As described above, according to the present invention, by temporarily retaining the fluid before being sucked into the working chamber in the retention area provided in the circumferential direction within the cylinder, this fluid can be used to move the fluid from the outside to the inside of the cylinder. Heat transfer is reduced.

In this way, by reducing heat transfer from the outside to the inside of the cylinder, it is possible to prevent a temperature rise in the working chamber of the vane type rotary compressor. Therefore, the filling efficiency of the vane type rotary compressor can be improved. Further, when this vane type rotary compressor is used in equipment, all of the fluid discharged from the working chamber can be supplied to the equipment. Therefore, it is possible to avoid the conventional inconvenience of not being able to supply all of the fluid discharged to the equipment by introducing a part of the fluid discharged by the compressor into the working chamber of the compressor and cooling it. There is no risk of reducing the efficiency of equipment used in the rotary compressor.

[Brief explanation of the drawing]

Figures 1 and 2 show an embodiment of the present invention, with Figure 1 being a sectional view of the rotor portion of a Hoehne rotary compressor,
The figure is a partially cutaway sectional view of a vane-type rotary compressor. In the figure, 2 is a vane type rotary compressor, 4 is a cylinder,
6 is the rotor, 8 is the vane, 10 and 12 are the side plates, 16 is the groove, 18 is the working chamber, 20 is the suction port, 22 is the discharge port, 24
26 is a suction passage, 26 is a discharge valve, 28 is an envelope, 36 is a high pressure chamber, 38 is an oil storage chamber, and 42 is a retention place. Patent applicant: Suzuki Automobile Industry Co., Ltd.

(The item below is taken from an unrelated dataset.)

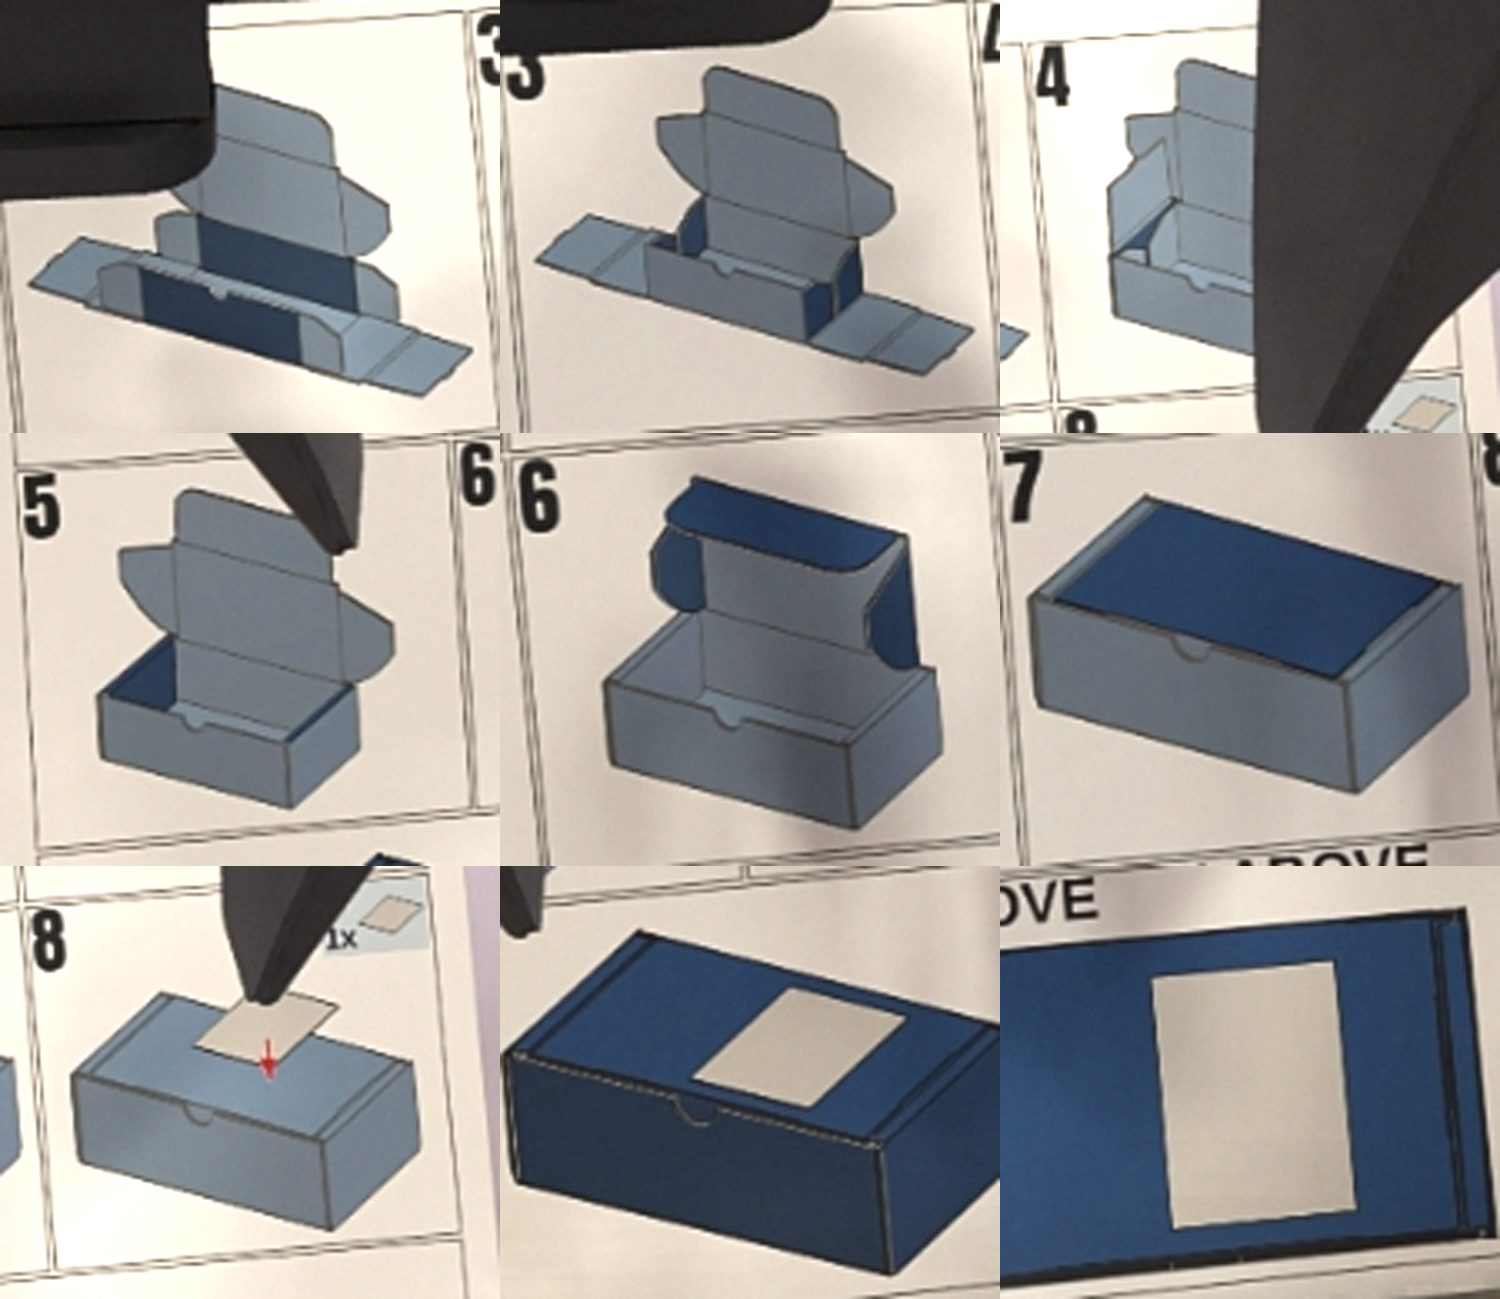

Agent: Yoshimi Nishigo, patent attorney

Claims (1)

[Claims] A working chamber that moves while expanding and contracting in the rotor rotational direction is formed by a cylinder, a rotor rotatably installed in the cylinder, and a vane retractably installed in a groove formed approximately radially to the center of the rotor. What is claimed is: 1. A vane-type rotary compressor with compartmentalization, characterized in that a retention recess is provided in the circumferential direction within the cylinder for temporarily retaining fluid before being sucked into the working chamber.